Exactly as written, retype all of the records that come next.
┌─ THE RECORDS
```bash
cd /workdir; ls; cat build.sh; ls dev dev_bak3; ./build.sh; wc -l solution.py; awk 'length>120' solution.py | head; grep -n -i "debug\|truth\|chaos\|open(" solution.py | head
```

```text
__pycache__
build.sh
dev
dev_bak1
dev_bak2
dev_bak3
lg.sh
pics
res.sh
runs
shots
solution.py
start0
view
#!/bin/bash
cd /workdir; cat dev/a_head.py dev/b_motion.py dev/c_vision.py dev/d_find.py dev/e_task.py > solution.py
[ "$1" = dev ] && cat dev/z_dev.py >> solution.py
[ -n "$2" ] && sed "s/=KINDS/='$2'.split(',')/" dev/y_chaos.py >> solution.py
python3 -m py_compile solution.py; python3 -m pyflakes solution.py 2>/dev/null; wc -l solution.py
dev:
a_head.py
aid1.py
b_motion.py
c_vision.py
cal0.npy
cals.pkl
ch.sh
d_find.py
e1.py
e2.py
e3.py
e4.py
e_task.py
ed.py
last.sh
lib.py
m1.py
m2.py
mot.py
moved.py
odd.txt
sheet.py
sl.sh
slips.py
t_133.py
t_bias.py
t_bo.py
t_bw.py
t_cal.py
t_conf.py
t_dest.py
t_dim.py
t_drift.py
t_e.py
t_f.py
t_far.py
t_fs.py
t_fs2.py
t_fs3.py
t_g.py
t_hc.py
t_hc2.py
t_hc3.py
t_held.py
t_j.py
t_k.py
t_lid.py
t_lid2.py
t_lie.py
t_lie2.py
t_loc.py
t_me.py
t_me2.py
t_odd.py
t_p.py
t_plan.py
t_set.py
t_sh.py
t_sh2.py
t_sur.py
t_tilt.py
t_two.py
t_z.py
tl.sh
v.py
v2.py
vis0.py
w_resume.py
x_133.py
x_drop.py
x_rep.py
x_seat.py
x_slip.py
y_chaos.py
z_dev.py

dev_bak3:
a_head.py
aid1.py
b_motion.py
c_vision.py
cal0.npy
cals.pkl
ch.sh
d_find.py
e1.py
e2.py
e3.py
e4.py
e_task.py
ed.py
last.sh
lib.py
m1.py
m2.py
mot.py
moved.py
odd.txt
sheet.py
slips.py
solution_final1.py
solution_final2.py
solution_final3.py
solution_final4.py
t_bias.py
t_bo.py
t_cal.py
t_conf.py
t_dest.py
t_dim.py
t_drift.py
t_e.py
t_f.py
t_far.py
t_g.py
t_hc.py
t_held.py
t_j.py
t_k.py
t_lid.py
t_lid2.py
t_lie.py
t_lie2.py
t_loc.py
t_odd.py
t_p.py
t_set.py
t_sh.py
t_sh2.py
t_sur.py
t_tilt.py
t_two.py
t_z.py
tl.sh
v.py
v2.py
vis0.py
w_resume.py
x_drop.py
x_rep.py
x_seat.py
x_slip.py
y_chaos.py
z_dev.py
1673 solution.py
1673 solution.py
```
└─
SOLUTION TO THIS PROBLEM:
```bash
cd /workdir; ls; cat build.sh; ls dev dev_bak3; ./build.sh; wc -l solution.py; awk 'length>120' solution.py | head; grep -n -i "debug\|truth\|chaos\|open(" solution.py | head
```

```text
__pycache__
build.sh
dev
dev_bak1
dev_bak2
dev_bak3
lg.sh
pics
res.sh
runs
shots
solution.py
start0
view
#!/bin/bash
cd /workdir; cat dev/a_head.py dev/b_motion.py dev/c_vision.py dev/d_find.py dev/e_task.py > solution.py
[ "$1" = dev ] && cat dev/z_dev.py >> solution.py
[ -n "$2" ] && sed "s/=KINDS/='$2'.split(',')/" dev/y_chaos.py >> solution.py
python3 -m py_compile solution.py; python3 -m pyflakes solution.py 2>/dev/null; wc -l solution.py
dev:
a_head.py
aid1.py
b_motion.py
c_vision.py
cal0.npy
cals.pkl
ch.sh
d_find.py
e1.py
e2.py
e3.py
e4.py
e_task.py
ed.py
last.sh
lib.py
m1.py
m2.py
mot.py
moved.py
odd.txt
sheet.py
sl.sh
slips.py
t_133.py
t_bias.py
t_bo.py
t_bw.py
t_cal.py
t_conf.py
t_dest.py
t_dim.py
t_drift.py
t_e.py
t_f.py
t_far.py
t_fs.py
t_fs2.py
t_fs3.py
t_g.py
t_hc.py
t_hc2.py
t_hc3.py
t_held.py
t_j.py
t_k.py
t_lid.py
t_lid2.py
t_lie.py
t_lie2.py
t_loc.py
t_me.py
t_me2.py
t_odd.py
t_p.py
t_plan.py
t_set.py
t_sh.py
t_sh2.py
t_sur.py
t_tilt.py
t_two.py
t_z.py
tl.sh
v.py
v2.py
vis0.py
w_resume.py
x_133.py
x_drop.py
x_rep.py
x_seat.py
x_slip.py
y_chaos.py
z_dev.py

dev_bak3:
a_head.py
aid1.py
b_motion.py
c_vision.py
cal0.npy
cals.pkl
ch.sh
d_find.py
e1.py
e2.py
e3.py
e4.py
e_task.py
ed.py
last.sh
lib.py
m1.py
m2.py
mot.py
moved.py
odd.txt
sheet.py
slips.py
solution_final1.py
solution_final2.py
solution_final3.py
solution_final4.py
t_bias.py
t_bo.py
t_cal.py
t_conf.py
t_dest.py
t_dim.py
t_drift.py
t_e.py
t_f.py
t_far.py
t_g.py
t_hc.py
t_held.py
t_j.py
t_k.py
t_lid.py
t_lid2.py
t_lie.py
t_lie2.py
t_loc.py
t_odd.py
t_p.py
t_set.py
t_sh.py
t_sh2.py
t_sur.py
t_tilt.py
t_two.py
t_z.py
tl.sh
v.py
v2.py
vis0.py
w_resume.py
x_drop.py
x_rep.py
x_seat.py
x_slip.py
y_chaos.py
z_dev.py
1673 solution.py
1673 solution.py
```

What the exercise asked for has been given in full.